Signature No Longer Required When Making IRC §754 Election
Under proposed regulations on which taxpayers may rely upon immediately, elections made by partnerships under IRC §754 will no longer have to be signed by a partnership representative (REG-116256-17; 82 F.R. 47408-47409, October 12, 2017). The current regulations require that the election be signed, which has created issues with electronically filed partnership income tax returns.
In certain situations, a partnership may elect to adjust the basis of partnership property upon the occurrence of certain actions, such as a transfer of a partnership interest (as provided for in IRC §743) or upon distributions of property (as provided for in IRC §734).
The IRS describes the current regulation, which this proposed regulation would change, as follows:
The current regulation requires that the section 754 election statement (i) set forth the name and address of the partnership making the election, (ii) be signed by any one of the partners, and (iii) contain a declaration that the partnership elects under section 754 to apply the provisions of section 734(b) and section 743(b). Accordingly, under the current regulation, a partnership that files an unsigned section 754 election statement with its partnership return (whether filed electronically or in paper) has not made a valid section 754 election.
A partnership that failed to attach a signed election to the partnership tax return had to resort to one of the relief provisions under the regulations for IRC §9100. That relief consisted of:
- Automatic relief if the error were discovered and corrected within 12 months under Reg. §301.9100-2 or
- Filing and paying for a private letter ruling request asking for relief under the provisions of Reg. §301.9100-3.
The result has been a rather significant number of private letter rulings granting late §754 election relief over the past few years. As often happens when the IRS begins to see many virtually identical rulings being issued, the IRS has decided to take steps to eliminate the need for having to deal with all the ruling requests.

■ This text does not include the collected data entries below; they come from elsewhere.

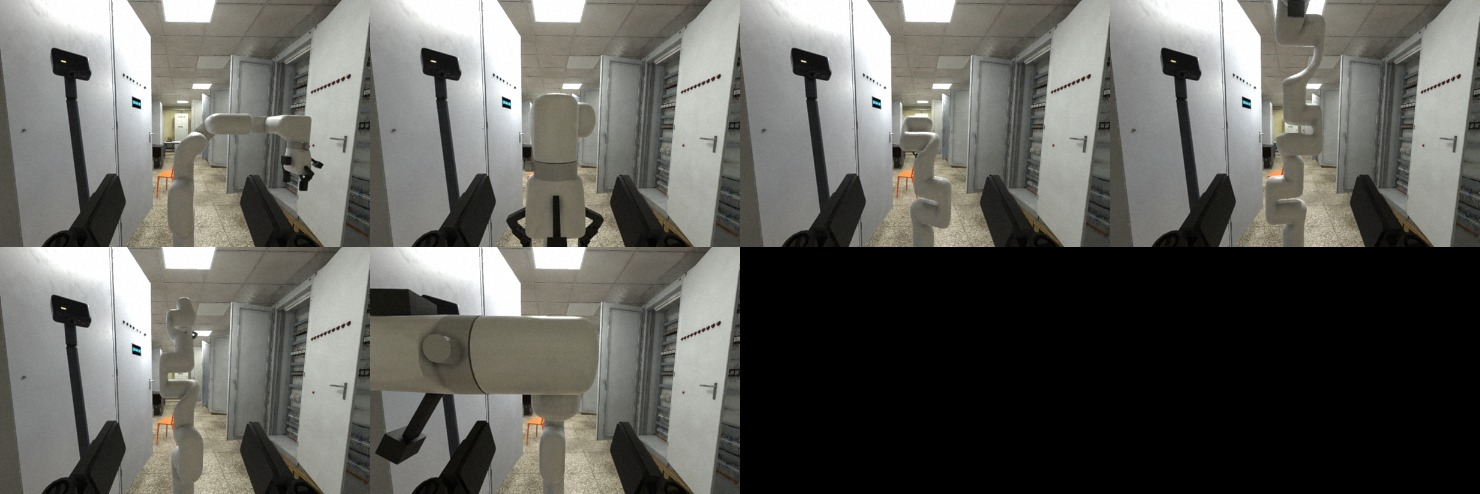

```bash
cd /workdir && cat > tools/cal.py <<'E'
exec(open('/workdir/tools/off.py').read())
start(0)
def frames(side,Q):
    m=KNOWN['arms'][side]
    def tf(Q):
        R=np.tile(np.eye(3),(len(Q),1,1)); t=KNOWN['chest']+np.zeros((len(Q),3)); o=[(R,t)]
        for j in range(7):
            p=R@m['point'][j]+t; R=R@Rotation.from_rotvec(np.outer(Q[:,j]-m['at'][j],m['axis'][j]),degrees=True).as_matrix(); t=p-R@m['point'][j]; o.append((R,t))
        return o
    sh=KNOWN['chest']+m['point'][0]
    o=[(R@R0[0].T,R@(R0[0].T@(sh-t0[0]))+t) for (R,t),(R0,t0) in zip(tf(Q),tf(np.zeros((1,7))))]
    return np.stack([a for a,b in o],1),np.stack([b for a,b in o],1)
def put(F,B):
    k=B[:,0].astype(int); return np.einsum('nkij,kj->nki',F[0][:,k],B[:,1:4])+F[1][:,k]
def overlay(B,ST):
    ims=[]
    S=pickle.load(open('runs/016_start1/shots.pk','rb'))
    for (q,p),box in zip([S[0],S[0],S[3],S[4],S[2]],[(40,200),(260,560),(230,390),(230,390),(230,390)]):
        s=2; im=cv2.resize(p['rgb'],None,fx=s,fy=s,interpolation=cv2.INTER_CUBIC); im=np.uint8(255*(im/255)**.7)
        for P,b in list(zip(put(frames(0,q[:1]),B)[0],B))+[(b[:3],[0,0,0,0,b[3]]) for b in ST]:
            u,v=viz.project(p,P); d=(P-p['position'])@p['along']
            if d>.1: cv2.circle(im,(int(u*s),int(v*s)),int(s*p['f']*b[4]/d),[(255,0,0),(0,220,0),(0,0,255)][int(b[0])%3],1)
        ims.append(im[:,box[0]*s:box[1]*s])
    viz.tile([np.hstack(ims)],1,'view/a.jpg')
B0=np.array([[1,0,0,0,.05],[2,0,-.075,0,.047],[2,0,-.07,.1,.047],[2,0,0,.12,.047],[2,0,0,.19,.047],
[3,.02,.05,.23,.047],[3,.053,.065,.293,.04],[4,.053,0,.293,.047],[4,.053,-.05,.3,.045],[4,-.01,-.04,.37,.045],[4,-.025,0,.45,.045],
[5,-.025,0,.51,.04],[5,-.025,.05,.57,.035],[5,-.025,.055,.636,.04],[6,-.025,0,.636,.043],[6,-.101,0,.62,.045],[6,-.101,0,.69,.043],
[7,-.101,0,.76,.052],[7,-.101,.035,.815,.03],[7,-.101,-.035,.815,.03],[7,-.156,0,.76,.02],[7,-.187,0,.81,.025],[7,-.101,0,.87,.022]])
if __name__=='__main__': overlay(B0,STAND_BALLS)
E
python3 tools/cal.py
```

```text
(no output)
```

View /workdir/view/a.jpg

In this case the IRS determined that removing the signature requirement would serve to eliminate a lot of these requests. The IRS explains the proposed change as follows:
To ease the burden on partnerships seeking to make a valid section 754 election and to eliminate the need to seek 9100 relief, the Treasury Department and the IRS are proposing to amend the current regulation to remove the signature requirement in § 1.754-1(b)(1). The amended regulation will provide that a taxpayer making a section 754 election must file a statement with its return that: (i) sets forth the name and address of the partnership making the section 754 election, and (ii) contains a declaration that the partnership elects under section 754 to apply the provisions of section 734(b) and section 743(b).
Note that the language will now become standard for every partnership, with only the partnership identifying information changing for each taxpayer.
While the guidance was issued as a proposed regulation, the IRS has provided that taxpayers “may rely on this proposed regulation for periods preceding the proposed applicability date.”
While this doesn’t solve all the manners in which a taxpayer may fail to properly make an election under §754, it does make it a lot simpler to file such elections electronically.